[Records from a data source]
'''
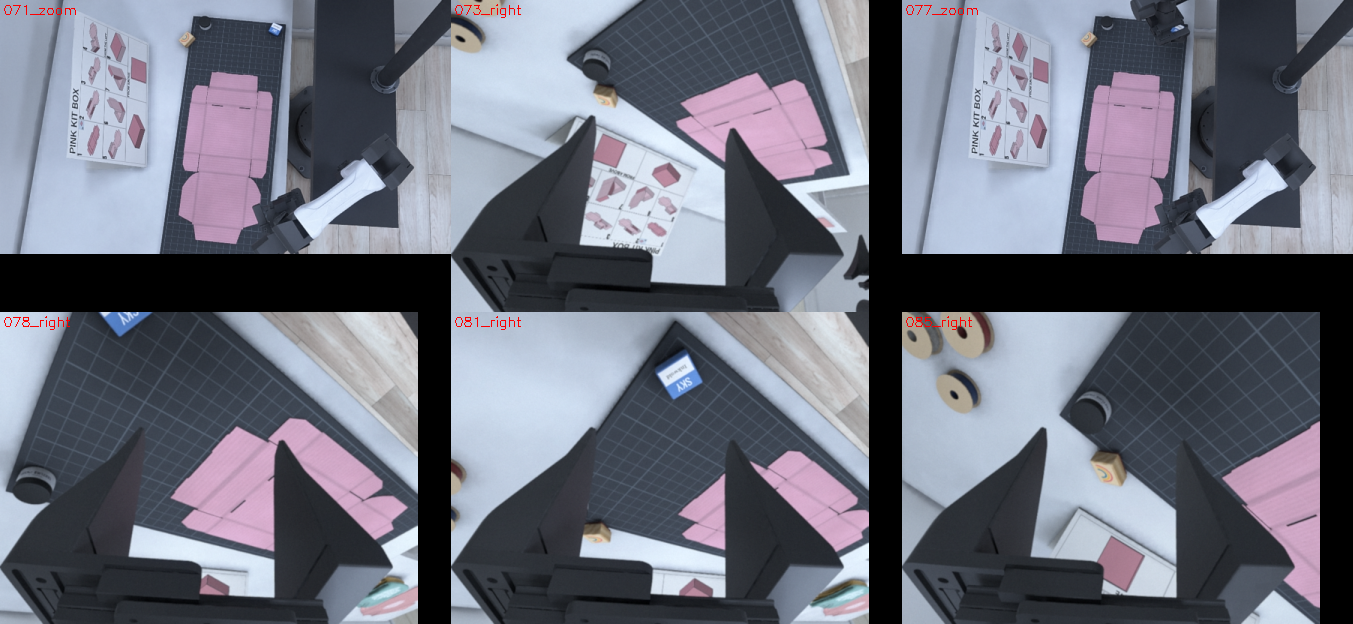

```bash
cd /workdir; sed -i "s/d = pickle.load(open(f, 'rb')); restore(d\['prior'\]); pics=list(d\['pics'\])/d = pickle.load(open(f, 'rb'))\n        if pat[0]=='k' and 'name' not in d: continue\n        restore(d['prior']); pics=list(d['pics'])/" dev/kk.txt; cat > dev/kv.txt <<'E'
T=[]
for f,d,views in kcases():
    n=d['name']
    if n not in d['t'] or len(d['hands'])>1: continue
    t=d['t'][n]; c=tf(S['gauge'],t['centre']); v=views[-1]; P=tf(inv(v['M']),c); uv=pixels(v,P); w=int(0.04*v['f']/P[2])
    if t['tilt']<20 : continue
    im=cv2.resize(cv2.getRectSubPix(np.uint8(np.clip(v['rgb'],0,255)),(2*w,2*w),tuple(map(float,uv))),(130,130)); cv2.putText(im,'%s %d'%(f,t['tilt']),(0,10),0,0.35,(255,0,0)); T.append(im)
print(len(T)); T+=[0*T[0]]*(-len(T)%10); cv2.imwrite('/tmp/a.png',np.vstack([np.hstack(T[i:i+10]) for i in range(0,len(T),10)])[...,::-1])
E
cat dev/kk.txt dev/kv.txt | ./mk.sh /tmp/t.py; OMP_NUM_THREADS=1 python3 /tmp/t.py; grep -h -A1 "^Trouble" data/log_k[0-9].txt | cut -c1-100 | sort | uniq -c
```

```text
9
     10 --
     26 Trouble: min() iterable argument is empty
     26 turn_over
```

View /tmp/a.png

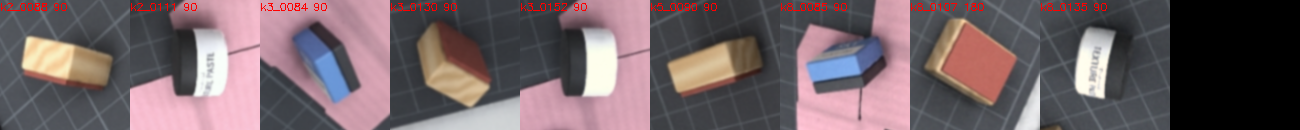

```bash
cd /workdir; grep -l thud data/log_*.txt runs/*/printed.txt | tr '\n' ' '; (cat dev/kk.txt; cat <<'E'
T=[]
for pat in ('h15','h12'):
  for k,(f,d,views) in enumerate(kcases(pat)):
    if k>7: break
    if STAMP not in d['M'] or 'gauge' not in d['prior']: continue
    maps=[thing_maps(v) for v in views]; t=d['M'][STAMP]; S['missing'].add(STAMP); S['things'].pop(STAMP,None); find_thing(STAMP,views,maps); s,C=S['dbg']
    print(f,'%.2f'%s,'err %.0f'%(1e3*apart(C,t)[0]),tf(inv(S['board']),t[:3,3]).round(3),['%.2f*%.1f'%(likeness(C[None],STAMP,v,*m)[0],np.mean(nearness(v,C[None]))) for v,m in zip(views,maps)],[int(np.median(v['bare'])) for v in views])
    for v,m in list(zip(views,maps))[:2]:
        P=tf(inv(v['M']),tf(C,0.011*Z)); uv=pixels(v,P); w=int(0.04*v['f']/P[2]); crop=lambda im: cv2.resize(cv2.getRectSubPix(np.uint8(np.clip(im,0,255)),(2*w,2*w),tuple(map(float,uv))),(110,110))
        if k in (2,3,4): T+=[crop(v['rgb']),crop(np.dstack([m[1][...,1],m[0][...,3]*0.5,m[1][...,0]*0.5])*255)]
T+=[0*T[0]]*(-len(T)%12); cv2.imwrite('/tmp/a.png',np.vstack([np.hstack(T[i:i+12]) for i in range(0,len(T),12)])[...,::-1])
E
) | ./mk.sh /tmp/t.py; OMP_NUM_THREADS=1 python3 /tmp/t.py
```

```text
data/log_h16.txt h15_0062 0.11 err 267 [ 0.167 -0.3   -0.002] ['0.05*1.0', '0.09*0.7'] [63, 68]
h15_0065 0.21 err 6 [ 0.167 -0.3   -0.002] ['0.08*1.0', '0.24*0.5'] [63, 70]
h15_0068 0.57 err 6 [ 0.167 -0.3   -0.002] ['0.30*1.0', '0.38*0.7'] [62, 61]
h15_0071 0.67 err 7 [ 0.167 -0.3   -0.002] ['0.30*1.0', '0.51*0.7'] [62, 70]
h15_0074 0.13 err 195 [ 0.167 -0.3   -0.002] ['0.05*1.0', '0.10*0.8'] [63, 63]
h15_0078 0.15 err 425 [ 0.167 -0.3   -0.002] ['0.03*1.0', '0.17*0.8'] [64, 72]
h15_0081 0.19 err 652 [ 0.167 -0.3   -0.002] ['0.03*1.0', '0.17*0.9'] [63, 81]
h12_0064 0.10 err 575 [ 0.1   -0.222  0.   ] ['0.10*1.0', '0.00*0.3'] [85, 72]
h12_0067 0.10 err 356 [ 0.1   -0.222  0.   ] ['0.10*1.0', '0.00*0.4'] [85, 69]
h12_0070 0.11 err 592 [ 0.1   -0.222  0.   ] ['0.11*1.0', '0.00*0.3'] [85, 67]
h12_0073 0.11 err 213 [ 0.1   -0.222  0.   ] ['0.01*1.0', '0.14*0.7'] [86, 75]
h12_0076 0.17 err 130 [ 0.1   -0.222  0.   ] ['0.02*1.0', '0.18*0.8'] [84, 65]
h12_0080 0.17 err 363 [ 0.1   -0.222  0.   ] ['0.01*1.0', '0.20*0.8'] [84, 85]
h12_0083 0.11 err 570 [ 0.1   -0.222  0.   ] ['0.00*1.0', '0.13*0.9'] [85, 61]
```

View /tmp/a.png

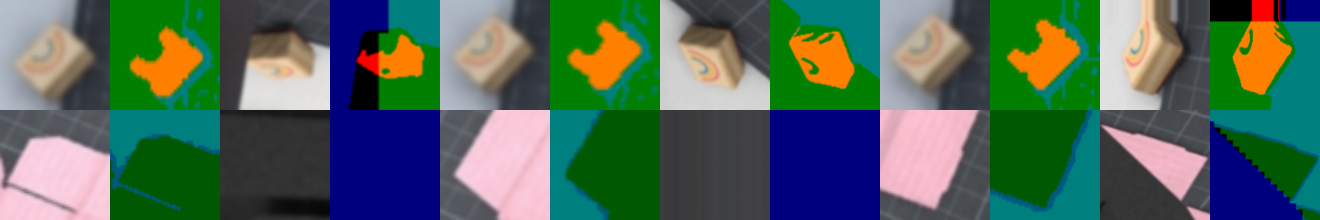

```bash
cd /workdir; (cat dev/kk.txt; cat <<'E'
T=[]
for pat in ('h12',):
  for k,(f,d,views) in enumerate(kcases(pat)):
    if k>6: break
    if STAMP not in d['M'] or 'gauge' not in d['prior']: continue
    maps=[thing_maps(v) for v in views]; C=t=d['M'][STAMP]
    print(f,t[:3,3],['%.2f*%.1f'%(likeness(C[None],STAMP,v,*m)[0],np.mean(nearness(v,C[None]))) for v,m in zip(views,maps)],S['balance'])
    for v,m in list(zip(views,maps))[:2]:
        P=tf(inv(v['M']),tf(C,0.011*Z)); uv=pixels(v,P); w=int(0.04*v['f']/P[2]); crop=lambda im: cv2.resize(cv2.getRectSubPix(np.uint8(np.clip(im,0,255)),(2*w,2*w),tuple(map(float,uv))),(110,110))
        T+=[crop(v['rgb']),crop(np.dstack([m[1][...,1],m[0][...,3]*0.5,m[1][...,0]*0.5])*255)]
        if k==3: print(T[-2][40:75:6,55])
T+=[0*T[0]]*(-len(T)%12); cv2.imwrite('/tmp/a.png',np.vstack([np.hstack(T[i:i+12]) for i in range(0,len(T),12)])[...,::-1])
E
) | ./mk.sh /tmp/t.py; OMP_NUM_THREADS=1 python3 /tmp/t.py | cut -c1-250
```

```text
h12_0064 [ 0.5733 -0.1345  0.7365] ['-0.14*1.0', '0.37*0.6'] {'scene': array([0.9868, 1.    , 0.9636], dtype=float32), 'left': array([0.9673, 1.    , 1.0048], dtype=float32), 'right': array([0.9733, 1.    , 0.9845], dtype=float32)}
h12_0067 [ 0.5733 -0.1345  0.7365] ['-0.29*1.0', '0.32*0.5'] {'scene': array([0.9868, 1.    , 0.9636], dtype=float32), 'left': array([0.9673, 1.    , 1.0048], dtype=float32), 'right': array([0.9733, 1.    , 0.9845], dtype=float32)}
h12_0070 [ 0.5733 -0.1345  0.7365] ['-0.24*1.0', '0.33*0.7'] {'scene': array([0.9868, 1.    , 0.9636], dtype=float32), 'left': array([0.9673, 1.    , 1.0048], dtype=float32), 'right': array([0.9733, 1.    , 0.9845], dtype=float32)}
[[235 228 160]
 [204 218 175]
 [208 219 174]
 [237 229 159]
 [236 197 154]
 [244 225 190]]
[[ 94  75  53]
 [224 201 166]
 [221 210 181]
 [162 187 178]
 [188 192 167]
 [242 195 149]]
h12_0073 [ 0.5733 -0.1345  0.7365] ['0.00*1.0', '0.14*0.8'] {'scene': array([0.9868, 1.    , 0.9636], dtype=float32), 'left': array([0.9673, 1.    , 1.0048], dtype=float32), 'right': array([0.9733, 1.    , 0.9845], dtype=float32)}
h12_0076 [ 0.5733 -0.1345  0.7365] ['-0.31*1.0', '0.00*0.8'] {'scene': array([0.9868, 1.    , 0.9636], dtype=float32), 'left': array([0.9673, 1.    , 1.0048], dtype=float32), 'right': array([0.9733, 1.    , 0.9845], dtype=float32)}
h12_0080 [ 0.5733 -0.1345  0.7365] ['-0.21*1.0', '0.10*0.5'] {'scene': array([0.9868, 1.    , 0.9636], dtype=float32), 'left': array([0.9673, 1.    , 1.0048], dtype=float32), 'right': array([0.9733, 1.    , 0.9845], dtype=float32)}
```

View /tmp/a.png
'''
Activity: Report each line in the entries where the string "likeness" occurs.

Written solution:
    print(f,'%.2f'%s,'err %.0f'%(1e3*apart(C,t)[0]),tf(inv(S['board']),t[:3,3]).round(3),['%.2f*%.1f'%(likeness(C[None],STAMP,v,*m)[0],np.mean(nearness(v,C[None]))) for v,m in zip(views,maps)],[int(np.median(v['bare'])) for v in views])
    print(f,t[:3,3],['%.2f*%.1f'%(likeness(C[None],STAMP,v,*m)[0],np.mean(nearness(v,C[None]))) for v,m in zip(views,maps)],S['balance'])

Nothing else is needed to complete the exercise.